Definisi korupsi bahasa
Latin: corruptio dari kata kerja corrumpere = busuk, rusak, menggoyahkan,
memutarbalik, menyogok) menurut Transparency International adalah perilaku
pejabat publik, baik politikus|politisi maupun pegawai negeri, yang secara
tidak wajar dan tidak legal memperkaya diri atau memperkaya mereka yang dekat
dengannya, dengan menyalahgunakan kekuasaan publik yang dipercayakan kepada
mereka.
Dari sudut pandang hukum,
tindak pidana korupsi secara garis besar mencakup unsur-unsur sbb:
1.
perbuatan
melawan hukum;
2.
penyalahgunaan
kewenangan, kesempatan, atau sarana;
3.
memperkaya
diri sendiri, orang lain, atau korporasi;
4.
merugikan
keuangan negara atau perekonomian negara;
5.
Selain
itu terdapat beberapa jenis tindak pidana korupsi yang lain, diantaranya:
6.
memberi
atau menerima hadiah atau janji (penyuapan);
7.
penggelapan
dalam jabatan;
8.
pemerasan
dalam jabatan;
9.
ikut
serta dalam pengadaan (bagi pegawai negeri/penyelenggara negara);
10. menerima gratifikasi (bagi pegawai
negeri/penyelenggara negara).
Kasus :
Suap di Kementerian Pemuda
dan Olahraga (Kemenpora) serta Tenaga Kerja dan Transmigrasi (Kemenakertrans)
adalah fakta yang tidak terbantahkan. Di Kemenpora yang dikomandoi Andi
Mallarangeng, sekretaris Menpora Wafid Muharam dan dua pengusaha kontraktor
proyek tertangkap tangan oleh Komisi Pemberantasan Korupsi (KPK) menerima suap
sebesar Rp3,2 miliar terkait proyek pembangunan Wisma Atlet SEA Games Palembang.

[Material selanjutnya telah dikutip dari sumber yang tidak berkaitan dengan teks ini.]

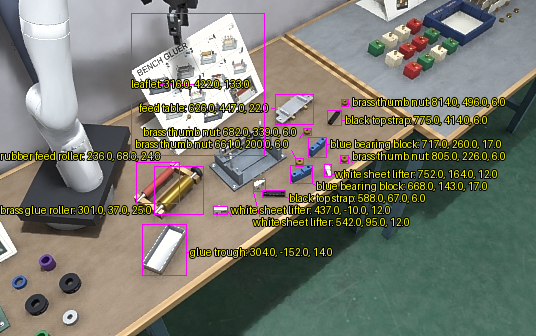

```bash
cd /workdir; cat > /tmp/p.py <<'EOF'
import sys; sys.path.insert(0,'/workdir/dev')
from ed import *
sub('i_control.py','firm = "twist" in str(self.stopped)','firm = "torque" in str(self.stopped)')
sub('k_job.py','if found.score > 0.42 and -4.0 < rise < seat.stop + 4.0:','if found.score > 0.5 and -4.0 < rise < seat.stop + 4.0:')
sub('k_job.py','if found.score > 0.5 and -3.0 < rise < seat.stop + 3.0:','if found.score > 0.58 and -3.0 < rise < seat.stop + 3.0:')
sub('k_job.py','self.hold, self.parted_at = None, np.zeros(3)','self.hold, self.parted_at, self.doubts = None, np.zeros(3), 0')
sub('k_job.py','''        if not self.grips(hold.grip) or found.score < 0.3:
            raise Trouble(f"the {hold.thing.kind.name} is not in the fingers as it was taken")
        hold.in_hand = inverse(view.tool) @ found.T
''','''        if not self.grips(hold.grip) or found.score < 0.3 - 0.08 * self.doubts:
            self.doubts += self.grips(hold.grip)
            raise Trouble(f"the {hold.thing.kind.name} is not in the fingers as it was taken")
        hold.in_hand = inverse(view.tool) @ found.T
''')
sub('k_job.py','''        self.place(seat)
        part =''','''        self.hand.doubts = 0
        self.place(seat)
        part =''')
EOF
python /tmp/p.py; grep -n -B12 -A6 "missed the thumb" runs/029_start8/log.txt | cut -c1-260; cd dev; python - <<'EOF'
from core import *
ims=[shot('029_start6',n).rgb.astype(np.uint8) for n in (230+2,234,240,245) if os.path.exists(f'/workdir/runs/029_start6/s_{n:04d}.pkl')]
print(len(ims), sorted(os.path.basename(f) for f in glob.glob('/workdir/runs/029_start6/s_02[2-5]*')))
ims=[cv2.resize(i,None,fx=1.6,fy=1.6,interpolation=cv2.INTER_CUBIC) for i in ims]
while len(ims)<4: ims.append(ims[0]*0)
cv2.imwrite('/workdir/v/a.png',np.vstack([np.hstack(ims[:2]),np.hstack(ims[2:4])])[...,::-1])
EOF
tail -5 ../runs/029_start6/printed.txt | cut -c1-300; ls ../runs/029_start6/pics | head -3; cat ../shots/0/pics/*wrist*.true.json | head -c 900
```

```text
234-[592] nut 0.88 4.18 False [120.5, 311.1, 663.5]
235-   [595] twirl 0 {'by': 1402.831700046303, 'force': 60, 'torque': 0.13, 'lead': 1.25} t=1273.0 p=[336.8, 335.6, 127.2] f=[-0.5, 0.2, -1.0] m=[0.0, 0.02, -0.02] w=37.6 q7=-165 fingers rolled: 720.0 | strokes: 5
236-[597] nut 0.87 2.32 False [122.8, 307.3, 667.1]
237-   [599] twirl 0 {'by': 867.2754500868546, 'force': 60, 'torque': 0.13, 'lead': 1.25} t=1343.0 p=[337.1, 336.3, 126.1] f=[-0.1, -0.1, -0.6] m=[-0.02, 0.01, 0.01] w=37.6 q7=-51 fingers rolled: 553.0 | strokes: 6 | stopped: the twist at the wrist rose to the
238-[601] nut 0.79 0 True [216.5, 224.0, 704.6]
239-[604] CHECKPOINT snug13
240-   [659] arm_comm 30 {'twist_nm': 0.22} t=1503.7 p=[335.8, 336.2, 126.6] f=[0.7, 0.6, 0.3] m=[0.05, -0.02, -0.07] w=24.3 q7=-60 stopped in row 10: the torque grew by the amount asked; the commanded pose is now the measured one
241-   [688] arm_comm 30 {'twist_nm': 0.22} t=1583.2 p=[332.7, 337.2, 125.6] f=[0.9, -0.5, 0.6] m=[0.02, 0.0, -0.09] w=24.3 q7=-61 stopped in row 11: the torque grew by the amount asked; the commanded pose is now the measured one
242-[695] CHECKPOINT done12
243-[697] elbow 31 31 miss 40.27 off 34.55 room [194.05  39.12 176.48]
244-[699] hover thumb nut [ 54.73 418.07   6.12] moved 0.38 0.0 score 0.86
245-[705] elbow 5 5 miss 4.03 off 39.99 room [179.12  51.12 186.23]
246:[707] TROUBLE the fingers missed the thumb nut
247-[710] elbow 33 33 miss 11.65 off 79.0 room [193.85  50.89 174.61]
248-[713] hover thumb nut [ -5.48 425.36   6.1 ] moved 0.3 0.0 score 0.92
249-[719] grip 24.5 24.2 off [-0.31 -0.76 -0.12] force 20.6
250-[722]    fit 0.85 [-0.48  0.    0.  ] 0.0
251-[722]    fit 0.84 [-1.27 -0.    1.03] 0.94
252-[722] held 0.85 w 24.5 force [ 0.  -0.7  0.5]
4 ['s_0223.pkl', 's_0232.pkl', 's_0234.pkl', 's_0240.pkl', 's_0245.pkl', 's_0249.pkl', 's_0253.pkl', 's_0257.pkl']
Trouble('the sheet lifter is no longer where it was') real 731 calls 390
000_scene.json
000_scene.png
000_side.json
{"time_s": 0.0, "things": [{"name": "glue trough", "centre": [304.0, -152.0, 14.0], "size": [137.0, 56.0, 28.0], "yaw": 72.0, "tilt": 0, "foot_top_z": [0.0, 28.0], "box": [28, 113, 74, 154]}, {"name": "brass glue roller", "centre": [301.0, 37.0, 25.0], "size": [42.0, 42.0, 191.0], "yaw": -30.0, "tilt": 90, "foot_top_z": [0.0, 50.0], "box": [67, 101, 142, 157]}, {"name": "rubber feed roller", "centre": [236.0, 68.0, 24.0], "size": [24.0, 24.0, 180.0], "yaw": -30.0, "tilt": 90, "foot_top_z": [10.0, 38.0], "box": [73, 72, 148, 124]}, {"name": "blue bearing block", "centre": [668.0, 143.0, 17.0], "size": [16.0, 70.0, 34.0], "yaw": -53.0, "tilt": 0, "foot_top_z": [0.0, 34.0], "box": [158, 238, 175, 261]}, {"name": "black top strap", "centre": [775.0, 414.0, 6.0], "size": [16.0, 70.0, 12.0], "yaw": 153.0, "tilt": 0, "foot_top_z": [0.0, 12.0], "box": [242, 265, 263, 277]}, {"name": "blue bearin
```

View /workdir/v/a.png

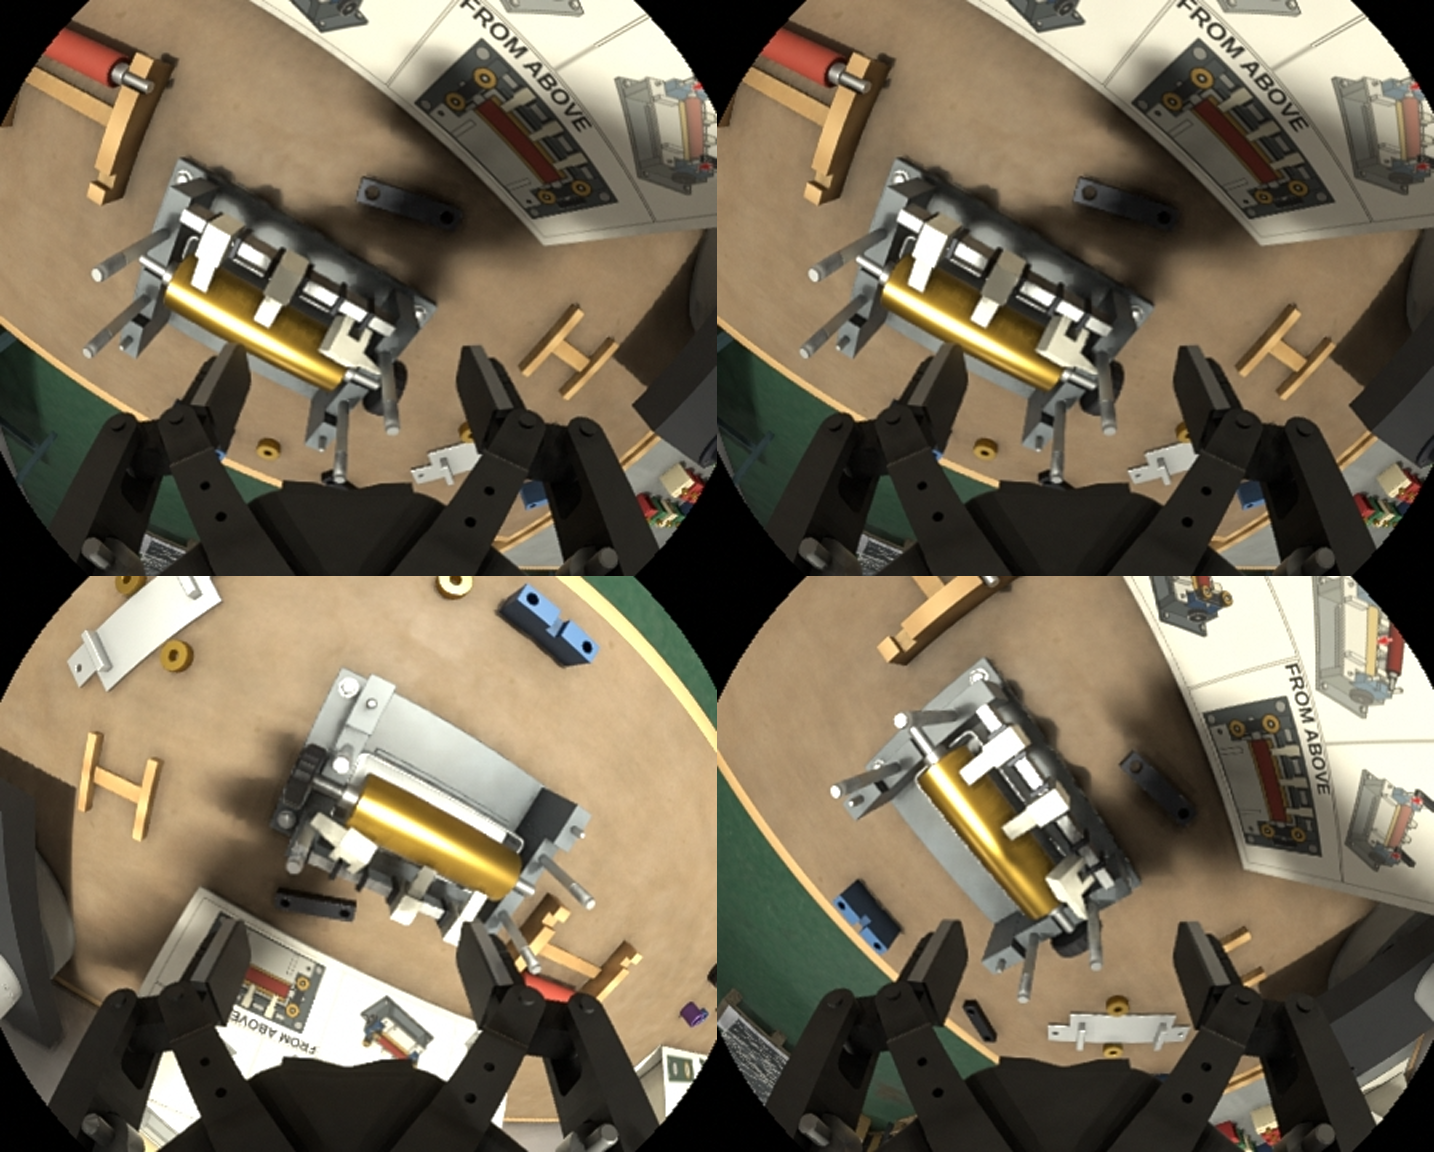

Sedangkan di Kemenakertrans yang dipimpin Muhaimin Iskandar, KPK menangkap dua
pejabatnya dan pengusaha yang menyuap sebesar Rp1.5 miliar dalam “kardus duren”
untuk proyek Percepatan dan Pembangunan Infrastruktur Daerah Tertinggal.
Terkuaknya misteri mafia
anggaran ini harus terus ditongkrongi, jangan sampai hanya yang tertangkap
tangan saja yang dijadikan korban. KPK harus berani mencolek pucuk pimpinan
kementerian itu yang kemungkinan terlibat. Sebab tidak masuk akal kalau
manajemen pengolaan proyek, terlebih pengaturan anggarannya tidak diketahui
atau direstui pucuk pimpinan. Apalagi dari kedua kasus itu, nama kedua menteri
itu disebut-sebut oleh para tersangka ikut terlibat dalam menerima suap atau
setidaknya mengatur proyek (Republika,15/9/2011).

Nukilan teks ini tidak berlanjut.